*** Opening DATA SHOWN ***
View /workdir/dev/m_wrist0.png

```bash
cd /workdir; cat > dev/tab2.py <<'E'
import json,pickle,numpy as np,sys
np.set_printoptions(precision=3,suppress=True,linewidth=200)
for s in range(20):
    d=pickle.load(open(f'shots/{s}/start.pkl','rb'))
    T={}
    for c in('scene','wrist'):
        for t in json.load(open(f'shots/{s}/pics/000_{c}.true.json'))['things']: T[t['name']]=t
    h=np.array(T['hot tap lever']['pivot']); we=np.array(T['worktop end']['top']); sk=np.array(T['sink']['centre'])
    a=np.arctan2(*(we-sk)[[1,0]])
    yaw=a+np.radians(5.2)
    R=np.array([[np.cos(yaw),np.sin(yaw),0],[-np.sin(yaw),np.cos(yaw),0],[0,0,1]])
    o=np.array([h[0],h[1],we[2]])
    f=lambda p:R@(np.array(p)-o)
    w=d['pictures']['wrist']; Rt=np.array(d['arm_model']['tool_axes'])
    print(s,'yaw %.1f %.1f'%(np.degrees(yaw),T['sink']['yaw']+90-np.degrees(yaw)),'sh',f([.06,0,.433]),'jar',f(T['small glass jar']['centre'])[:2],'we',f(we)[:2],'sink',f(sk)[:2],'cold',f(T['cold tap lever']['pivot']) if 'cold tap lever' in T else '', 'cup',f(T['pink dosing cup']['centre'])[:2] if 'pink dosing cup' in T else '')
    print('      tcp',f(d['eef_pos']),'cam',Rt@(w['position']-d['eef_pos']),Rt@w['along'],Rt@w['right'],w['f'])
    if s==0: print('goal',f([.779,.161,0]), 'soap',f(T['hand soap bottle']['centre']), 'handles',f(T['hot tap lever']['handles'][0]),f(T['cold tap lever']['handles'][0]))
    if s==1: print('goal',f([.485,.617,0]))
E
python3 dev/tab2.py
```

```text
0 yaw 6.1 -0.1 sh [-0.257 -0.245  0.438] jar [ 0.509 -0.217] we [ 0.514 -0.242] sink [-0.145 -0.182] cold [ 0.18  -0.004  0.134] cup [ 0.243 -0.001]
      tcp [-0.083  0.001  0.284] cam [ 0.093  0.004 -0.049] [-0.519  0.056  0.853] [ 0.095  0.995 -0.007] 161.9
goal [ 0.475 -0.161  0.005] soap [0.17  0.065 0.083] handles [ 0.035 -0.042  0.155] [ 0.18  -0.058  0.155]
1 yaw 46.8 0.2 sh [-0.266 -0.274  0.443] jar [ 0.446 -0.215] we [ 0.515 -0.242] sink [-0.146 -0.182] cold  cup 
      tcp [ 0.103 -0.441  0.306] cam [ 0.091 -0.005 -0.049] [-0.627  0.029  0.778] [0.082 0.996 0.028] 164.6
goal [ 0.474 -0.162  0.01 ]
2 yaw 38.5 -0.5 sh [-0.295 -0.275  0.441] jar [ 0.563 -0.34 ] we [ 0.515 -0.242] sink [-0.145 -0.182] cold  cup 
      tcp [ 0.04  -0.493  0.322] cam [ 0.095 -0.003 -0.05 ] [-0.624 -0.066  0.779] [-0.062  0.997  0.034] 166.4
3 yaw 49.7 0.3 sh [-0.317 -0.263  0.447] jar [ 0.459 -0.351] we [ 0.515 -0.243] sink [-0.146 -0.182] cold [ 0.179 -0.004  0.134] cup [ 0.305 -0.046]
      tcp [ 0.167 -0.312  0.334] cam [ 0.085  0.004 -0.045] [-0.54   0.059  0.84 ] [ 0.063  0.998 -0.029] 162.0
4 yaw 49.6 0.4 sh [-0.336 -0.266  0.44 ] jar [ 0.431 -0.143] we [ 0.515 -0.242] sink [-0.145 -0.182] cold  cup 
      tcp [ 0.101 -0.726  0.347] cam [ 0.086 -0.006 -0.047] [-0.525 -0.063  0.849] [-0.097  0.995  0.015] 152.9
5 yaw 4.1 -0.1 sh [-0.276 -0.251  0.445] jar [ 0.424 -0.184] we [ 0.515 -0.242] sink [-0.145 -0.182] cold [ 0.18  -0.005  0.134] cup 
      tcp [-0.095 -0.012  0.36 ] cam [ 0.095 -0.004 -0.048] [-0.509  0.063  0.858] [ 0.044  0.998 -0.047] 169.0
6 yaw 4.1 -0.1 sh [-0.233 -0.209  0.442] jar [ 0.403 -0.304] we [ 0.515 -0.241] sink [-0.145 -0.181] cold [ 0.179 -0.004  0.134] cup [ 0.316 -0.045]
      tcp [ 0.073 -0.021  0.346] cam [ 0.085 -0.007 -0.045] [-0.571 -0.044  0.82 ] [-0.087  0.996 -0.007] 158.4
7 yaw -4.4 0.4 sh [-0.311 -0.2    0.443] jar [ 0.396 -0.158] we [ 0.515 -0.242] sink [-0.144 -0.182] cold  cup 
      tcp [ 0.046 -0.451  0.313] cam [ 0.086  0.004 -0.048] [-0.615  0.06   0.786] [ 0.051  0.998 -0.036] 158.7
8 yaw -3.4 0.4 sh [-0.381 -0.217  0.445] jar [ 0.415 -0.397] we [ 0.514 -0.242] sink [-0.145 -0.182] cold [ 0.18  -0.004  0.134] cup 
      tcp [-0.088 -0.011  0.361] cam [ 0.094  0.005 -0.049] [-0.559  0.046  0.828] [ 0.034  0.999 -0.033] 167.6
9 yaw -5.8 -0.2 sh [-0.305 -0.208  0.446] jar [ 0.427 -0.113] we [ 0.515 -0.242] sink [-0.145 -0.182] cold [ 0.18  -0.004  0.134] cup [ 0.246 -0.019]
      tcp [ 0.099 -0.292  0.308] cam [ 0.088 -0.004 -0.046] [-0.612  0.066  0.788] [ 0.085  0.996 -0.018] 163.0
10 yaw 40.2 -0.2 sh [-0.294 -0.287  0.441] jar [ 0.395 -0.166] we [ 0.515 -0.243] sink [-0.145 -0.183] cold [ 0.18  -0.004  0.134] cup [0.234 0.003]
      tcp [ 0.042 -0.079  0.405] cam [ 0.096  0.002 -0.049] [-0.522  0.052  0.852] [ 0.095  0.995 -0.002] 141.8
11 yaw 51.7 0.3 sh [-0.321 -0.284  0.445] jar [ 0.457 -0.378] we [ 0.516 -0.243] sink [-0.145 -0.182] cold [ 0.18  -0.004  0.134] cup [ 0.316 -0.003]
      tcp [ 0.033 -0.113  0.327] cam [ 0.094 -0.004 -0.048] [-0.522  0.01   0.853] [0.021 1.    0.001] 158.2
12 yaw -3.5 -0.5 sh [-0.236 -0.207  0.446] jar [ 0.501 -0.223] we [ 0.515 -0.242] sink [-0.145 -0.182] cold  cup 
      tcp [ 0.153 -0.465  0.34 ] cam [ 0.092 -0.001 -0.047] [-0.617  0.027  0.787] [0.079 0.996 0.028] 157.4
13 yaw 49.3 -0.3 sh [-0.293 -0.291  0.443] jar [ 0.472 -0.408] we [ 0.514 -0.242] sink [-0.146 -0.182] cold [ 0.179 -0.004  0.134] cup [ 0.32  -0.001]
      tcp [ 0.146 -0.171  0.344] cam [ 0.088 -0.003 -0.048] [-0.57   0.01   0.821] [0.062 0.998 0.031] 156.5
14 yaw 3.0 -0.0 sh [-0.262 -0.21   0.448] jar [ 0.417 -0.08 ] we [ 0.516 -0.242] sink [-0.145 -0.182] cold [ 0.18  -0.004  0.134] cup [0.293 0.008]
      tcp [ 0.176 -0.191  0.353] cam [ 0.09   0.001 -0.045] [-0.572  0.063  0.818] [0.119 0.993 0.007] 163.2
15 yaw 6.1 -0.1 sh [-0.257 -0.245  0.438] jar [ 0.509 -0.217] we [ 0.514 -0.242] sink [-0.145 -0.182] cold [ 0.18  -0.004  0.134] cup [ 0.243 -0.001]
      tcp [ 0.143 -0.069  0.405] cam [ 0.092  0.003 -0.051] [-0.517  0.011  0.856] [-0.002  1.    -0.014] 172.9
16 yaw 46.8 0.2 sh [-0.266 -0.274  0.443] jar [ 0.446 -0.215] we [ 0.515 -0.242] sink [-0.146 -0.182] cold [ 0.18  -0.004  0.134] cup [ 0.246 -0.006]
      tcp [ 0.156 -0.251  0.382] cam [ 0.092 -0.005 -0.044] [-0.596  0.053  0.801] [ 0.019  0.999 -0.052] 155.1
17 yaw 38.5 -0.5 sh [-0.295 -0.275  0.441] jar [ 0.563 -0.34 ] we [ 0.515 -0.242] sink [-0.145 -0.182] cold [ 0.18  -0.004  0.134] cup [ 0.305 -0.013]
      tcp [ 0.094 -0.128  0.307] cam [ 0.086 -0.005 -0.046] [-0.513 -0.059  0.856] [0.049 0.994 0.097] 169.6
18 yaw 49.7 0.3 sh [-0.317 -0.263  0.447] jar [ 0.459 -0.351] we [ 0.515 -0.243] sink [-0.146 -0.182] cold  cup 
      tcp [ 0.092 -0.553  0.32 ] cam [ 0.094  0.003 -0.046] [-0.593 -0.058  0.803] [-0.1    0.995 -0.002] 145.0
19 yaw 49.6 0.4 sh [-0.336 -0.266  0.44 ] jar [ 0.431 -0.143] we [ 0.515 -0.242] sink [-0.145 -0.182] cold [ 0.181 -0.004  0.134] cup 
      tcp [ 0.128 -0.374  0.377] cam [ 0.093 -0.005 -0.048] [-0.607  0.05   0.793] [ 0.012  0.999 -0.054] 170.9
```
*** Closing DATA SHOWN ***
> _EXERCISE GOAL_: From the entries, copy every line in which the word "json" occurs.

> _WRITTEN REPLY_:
import json,pickle,numpy as np,sys
        for t in json.load(open(f'shots/{s}/pics/000_{c}.true.json'))['things']: T[t['name']]=t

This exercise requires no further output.